Ruby menoleh ke pintu keluar kafe. Tak sampai 3 menit, hujan turun. "Aku harus lekas pulang sebelum hujan makin deras. Yok, bye!" Ia berpamitan ke semua kru dan pegawai kafe. Ia termasuk penyanyi yang ramah pada semua kru kafe.
Melewati pria tampan nan misterius yang masih tenang di mejanya, dia hanya berikan seulas senyum kecil. Sekedar basa-basi keramahan.
Bagaimanapun juga pria itu sudah datang, membayar makan dan minum hanya demi bisa menonton Ruby. Apa salahnya gadis di usia pertengahan tiga puluh itu memulas sebuah senyum kecil untuk pemuda tersebut?
Begitu Ruby masuk ke mobil, hujan turun bagai dituang dari langit.
"Aduduh, derasnya." Ruby menghela napas, kemudian ia jalankan mobil. Ia ingin cepat sampai di rumah. Terbayang secangkir coklat hangat pasti nikmat diseruput saat hujan dingin begini.
Sialnya, belum sampai ke gedung apartemen, mobilnya mendadak terasa aneh. Ruby mengerang. Ban kanan belakang mobil kempes. Ini adalah hal paling menjengkelkan sekaligus menyusahkan!
"Oh please, jangan sekarang!" serunya kesal. Ia mengambil ponsel untuk menghubungi bengkel langganannya. Tak ada jawaban. Wajar saja karena ini sudah terlalu larut.
Kesal, Ruby memukul setir. Dua tangan meremas rambut. Terbayang dia harus susah payah mengganti ban di malam hujan deras begini. Taksi pun tak ada. Benar-benar apes!
Ia pun menyerah, keluar dari mobil, seketika bajunya basah kuyup meski belum ada 5 menit diguyur hujan.

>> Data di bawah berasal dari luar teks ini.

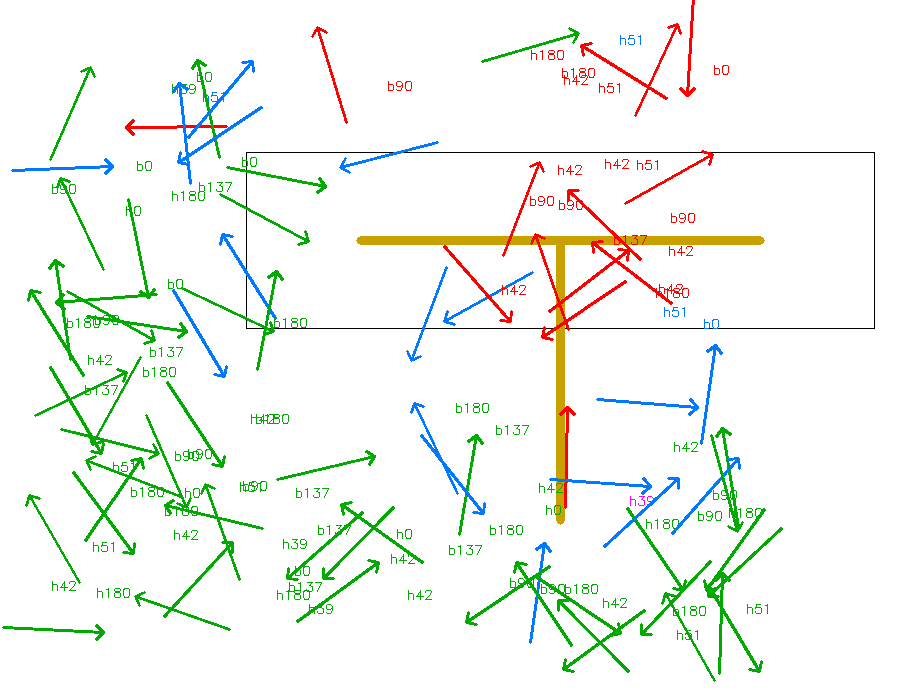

Baru saja dia akan mengeluarkan peralatan dari bagasi, tiba-tiba ada lampu mobil lain menyorot mendekat. Ia terpaksa picingkan mata dan lindungi mata agar bisa melihat siapa gerangan.
Seorang pria lekas keluar dari mobil, setengah berlari ke arahnya. "Mogok?"
Ruby terkejut ketika melihat siapa gerangan pria tersebut.